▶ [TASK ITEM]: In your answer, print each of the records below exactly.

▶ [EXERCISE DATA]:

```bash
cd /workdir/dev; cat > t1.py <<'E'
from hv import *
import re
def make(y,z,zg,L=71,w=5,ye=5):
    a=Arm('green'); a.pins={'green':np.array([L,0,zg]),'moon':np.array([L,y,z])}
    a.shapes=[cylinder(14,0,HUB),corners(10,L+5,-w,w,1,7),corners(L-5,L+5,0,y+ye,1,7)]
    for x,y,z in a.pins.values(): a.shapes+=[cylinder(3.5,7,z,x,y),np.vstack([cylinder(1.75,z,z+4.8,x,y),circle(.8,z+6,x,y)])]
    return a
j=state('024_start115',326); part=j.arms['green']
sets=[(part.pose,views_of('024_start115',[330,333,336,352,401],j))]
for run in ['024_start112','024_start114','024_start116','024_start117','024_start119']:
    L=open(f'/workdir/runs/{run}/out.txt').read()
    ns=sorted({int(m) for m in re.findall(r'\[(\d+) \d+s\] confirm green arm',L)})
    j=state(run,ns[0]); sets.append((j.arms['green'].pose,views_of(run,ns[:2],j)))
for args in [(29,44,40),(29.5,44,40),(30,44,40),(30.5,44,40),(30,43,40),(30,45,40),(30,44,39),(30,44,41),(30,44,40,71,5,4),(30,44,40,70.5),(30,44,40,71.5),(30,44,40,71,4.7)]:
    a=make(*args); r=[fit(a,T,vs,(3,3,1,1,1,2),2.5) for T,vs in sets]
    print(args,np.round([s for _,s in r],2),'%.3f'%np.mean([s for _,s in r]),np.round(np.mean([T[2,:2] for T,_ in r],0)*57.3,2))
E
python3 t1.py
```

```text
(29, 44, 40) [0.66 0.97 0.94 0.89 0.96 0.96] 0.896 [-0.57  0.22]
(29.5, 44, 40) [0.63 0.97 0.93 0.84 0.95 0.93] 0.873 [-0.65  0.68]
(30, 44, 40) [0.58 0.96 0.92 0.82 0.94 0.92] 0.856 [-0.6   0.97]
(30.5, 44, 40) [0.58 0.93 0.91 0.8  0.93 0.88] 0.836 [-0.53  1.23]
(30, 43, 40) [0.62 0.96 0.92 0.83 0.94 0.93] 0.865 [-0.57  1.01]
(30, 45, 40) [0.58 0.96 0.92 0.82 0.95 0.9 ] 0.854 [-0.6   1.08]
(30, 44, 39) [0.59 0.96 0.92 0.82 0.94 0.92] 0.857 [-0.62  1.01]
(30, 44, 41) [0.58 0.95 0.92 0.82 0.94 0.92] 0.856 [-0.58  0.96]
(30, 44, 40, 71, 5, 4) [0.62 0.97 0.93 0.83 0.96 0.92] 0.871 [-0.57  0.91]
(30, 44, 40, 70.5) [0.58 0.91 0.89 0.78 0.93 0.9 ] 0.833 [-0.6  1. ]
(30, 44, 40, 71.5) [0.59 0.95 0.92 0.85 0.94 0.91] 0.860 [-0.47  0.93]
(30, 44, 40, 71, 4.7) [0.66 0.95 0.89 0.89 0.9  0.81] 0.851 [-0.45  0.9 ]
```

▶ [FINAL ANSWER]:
```bash
cd /workdir/dev; cat > t1.py <<'E'
from hv import *
import re
def make(y,z,zg,L=71,w=5,ye=5):
    a=Arm('green'); a.pins={'green':np.array([L,0,zg]),'moon':np.array([L,y,z])}
    a.shapes=[cylinder(14,0,HUB),corners(10,L+5,-w,w,1,7),corners(L-5,L+5,0,y+ye,1,7)]
    for x,y,z in a.pins.values(): a.shapes+=[cylinder(3.5,7,z,x,y),np.vstack([cylinder(1.75,z,z+4.8,x,y),circle(.8,z+6,x,y)])]
    return a
j=state('024_start115',326); part=j.arms['green']
sets=[(part.pose,views_of('024_start115',[330,333,336,352,401],j))]
for run in ['024_start112','024_start114','024_start116','024_start117','024_start119']:
    L=open(f'/workdir/runs/{run}/out.txt').read()
    ns=sorted({int(m) for m in re.findall(r'\[(\d+) \d+s\] confirm green arm',L)})
    j=state(run,ns[0]); sets.append((j.arms['green'].pose,views_of(run,ns[:2],j)))
for args in [(29,44,40),(29.5,44,40),(30,44,40),(30.5,44,40),(30,43,40),(30,45,40),(30,44,39),(30,44,41),(30,44,40,71,5,4),(30,44,40,70.5),(30,44,40,71.5),(30,44,40,71,4.7)]:
    a=make(*args); r=[fit(a,T,vs,(3,3,1,1,1,2),2.5) for T,vs in sets]
    print(args,np.round([s for _,s in r],2),'%.3f'%np.mean([s for _,s in r]),np.round(np.mean([T[2,:2] for T,_ in r],0)*57.3,2))
E
python3 t1.py
```

```text
(29, 44, 40) [0.66 0.97 0.94 0.89 0.96 0.96] 0.896 [-0.57  0.22]
(29.5, 44, 40) [0.63 0.97 0.93 0.84 0.95 0.93] 0.873 [-0.65  0.68]
(30, 44, 40) [0.58 0.96 0.92 0.82 0.94 0.92] 0.856 [-0.6   0.97]
(30.5, 44, 40) [0.58 0.93 0.91 0.8  0.93 0.88] 0.836 [-0.53  1.23]
(30, 43, 40) [0.62 0.96 0.92 0.83 0.94 0.93] 0.865 [-0.57  1.01]
(30, 45, 40) [0.58 0.96 0.92 0.82 0.95 0.9 ] 0.854 [-0.6   1.08]
(30, 44, 39) [0.59 0.96 0.92 0.82 0.94 0.92] 0.857 [-0.62  1.01]
(30, 44, 41) [0.58 0.95 0.92 0.82 0.94 0.92] 0.856 [-0.58  0.96]
(30, 44, 40, 71, 5, 4) [0.62 0.97 0.93 0.83 0.96 0.92] 0.871 [-0.57  0.91]
(30, 44, 40, 70.5) [0.58 0.91 0.89 0.78 0.93 0.9 ] 0.833 [-0.6  1. ]
(30, 44, 40, 71.5) [0.59 0.95 0.92 0.85 0.94 0.91] 0.860 [-0.47  0.93]
(30, 44, 40, 71, 4.7) [0.66 0.95 0.89 0.89 0.9  0.81] 0.851 [-0.45  0.9 ]
```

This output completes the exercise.